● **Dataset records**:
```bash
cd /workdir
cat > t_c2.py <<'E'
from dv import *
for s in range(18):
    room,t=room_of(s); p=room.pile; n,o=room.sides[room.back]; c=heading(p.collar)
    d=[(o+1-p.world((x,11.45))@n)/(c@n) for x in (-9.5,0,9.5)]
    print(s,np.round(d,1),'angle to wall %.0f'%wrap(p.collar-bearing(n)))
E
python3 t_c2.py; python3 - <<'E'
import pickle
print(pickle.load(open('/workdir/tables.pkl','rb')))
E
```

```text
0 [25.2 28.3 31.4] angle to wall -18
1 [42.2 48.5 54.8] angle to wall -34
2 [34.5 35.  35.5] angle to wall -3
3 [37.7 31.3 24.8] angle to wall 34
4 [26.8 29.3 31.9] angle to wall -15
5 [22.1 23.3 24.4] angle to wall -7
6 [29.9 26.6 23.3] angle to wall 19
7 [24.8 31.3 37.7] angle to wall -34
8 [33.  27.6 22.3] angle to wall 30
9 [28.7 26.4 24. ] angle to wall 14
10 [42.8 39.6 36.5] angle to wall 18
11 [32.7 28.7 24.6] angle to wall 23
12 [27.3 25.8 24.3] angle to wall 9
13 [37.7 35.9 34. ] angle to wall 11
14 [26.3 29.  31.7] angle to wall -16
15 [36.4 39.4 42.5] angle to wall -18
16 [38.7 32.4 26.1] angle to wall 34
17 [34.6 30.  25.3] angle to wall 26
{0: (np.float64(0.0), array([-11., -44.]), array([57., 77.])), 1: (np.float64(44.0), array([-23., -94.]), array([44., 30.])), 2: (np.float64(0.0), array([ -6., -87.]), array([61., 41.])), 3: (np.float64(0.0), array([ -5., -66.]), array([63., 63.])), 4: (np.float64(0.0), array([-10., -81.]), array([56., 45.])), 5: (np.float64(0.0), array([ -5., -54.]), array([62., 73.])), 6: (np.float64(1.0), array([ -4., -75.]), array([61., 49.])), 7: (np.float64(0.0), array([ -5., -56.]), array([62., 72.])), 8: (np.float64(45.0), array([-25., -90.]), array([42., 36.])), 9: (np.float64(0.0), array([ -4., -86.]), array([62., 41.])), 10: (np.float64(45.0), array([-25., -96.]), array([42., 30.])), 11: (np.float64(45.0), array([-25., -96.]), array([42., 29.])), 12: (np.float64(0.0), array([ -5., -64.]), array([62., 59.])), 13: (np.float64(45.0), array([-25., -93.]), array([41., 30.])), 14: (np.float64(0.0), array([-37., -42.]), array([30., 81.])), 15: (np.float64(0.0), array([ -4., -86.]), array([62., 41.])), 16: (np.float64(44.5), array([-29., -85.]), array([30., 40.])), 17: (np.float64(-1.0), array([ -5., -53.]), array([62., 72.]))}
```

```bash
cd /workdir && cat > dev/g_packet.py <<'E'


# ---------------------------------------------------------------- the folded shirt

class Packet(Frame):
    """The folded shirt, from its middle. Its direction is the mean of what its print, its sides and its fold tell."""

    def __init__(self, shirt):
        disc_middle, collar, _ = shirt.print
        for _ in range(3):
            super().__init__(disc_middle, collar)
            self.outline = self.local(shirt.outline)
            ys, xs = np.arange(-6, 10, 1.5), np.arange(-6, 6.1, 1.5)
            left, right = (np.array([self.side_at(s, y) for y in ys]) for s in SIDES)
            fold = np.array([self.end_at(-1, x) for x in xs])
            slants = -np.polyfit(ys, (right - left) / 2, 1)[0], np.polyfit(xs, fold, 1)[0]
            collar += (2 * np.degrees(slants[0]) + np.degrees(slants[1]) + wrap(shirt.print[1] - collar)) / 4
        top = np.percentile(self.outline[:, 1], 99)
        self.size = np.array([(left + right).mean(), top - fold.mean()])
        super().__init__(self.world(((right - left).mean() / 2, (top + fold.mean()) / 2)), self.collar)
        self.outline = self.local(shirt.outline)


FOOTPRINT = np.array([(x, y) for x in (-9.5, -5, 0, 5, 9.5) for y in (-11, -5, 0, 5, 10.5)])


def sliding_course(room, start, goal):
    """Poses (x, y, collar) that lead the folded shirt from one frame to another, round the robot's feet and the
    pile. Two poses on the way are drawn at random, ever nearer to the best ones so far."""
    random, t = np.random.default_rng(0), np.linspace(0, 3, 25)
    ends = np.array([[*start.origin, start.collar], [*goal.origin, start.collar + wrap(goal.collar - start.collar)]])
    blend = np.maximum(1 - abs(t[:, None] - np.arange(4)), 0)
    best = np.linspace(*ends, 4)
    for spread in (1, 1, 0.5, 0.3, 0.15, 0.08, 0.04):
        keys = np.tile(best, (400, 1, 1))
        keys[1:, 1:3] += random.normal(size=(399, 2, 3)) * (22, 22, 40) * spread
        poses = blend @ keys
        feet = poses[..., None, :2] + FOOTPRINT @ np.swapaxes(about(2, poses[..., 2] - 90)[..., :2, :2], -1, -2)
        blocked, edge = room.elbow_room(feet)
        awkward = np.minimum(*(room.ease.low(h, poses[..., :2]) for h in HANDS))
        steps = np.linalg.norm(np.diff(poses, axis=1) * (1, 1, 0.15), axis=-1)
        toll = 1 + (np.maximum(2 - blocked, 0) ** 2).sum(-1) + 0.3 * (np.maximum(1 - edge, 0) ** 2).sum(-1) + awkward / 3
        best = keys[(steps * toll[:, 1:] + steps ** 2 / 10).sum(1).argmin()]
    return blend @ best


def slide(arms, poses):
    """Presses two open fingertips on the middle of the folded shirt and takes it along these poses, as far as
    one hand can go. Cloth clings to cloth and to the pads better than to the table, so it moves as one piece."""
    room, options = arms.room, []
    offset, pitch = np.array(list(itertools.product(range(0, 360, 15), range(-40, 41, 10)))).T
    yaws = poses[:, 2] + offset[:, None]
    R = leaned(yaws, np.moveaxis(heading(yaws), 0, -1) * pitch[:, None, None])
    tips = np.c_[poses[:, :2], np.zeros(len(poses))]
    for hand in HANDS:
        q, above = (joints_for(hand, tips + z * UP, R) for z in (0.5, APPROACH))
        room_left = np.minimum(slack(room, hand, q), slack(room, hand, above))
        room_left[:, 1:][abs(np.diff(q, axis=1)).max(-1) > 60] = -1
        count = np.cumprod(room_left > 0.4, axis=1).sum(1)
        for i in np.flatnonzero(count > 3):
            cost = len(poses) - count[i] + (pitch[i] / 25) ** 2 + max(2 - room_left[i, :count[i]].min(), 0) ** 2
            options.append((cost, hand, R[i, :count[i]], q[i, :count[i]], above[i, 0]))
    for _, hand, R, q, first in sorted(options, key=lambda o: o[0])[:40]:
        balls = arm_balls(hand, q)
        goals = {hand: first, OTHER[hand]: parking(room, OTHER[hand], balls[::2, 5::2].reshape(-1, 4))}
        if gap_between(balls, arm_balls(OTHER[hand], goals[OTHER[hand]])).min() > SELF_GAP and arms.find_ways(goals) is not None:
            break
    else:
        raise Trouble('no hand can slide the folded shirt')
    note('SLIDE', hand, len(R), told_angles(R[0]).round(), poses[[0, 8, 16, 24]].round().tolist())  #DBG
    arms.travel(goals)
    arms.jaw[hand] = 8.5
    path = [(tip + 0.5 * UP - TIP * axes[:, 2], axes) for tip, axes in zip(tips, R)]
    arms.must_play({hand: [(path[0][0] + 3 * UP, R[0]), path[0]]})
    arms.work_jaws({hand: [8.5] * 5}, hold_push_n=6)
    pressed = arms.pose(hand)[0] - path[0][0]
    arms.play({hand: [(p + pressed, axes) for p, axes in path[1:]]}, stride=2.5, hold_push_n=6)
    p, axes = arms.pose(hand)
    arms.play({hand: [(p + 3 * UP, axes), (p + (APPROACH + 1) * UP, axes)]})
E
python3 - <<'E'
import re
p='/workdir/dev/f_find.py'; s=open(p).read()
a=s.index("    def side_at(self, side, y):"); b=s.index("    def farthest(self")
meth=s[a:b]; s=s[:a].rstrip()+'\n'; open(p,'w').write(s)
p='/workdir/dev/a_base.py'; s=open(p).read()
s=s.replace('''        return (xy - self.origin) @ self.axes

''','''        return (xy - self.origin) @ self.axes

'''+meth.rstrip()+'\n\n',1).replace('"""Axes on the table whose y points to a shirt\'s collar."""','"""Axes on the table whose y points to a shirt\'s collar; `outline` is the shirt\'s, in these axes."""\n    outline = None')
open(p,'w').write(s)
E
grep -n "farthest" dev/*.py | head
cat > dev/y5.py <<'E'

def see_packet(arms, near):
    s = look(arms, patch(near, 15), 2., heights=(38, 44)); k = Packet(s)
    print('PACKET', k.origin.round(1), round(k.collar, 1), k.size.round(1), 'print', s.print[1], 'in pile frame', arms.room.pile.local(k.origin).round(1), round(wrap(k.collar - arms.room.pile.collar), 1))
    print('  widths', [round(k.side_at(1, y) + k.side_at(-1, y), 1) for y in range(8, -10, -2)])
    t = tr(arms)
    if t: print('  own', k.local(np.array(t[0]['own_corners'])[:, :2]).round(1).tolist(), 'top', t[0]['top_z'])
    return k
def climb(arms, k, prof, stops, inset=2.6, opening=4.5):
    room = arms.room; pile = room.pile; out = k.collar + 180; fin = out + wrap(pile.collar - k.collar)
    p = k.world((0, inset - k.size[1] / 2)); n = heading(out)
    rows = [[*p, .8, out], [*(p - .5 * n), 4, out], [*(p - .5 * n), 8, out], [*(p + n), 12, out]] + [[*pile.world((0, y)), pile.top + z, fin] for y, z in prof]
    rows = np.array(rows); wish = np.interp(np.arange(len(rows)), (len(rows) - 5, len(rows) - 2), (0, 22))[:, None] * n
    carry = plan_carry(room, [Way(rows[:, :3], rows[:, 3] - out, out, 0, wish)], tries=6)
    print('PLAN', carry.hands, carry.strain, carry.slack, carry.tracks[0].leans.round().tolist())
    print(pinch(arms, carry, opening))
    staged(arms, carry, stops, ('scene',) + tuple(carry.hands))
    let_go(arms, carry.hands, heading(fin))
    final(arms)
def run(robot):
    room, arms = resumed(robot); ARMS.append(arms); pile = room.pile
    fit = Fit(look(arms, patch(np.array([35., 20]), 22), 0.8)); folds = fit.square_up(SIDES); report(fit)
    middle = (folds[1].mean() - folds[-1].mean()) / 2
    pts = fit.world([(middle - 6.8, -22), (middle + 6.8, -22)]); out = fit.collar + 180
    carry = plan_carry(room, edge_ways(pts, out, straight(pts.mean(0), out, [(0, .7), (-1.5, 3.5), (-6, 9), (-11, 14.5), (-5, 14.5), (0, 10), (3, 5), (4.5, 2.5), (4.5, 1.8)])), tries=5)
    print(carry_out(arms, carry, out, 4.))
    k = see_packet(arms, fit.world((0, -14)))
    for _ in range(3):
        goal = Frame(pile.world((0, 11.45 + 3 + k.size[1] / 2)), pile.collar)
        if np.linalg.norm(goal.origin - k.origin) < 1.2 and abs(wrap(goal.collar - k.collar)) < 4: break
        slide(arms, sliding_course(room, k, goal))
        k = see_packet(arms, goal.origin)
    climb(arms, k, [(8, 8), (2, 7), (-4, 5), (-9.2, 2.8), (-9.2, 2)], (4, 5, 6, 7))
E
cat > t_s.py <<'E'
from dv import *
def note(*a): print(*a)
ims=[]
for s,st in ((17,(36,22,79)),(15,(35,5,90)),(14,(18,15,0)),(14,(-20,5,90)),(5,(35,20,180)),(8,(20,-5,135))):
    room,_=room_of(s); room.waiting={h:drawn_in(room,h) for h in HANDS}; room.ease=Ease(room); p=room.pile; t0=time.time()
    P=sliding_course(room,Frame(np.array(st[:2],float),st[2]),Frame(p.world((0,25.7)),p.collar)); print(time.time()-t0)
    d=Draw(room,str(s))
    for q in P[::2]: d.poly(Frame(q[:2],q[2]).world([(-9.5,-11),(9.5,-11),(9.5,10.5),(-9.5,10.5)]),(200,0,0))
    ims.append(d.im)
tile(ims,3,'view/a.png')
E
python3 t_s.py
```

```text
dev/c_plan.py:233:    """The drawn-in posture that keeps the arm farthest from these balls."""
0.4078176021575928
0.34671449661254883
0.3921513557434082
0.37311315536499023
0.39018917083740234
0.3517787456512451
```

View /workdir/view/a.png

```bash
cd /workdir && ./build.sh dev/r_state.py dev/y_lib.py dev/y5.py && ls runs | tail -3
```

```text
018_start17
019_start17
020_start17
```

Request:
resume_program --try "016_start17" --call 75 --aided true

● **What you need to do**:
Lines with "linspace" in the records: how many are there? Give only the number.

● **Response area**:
2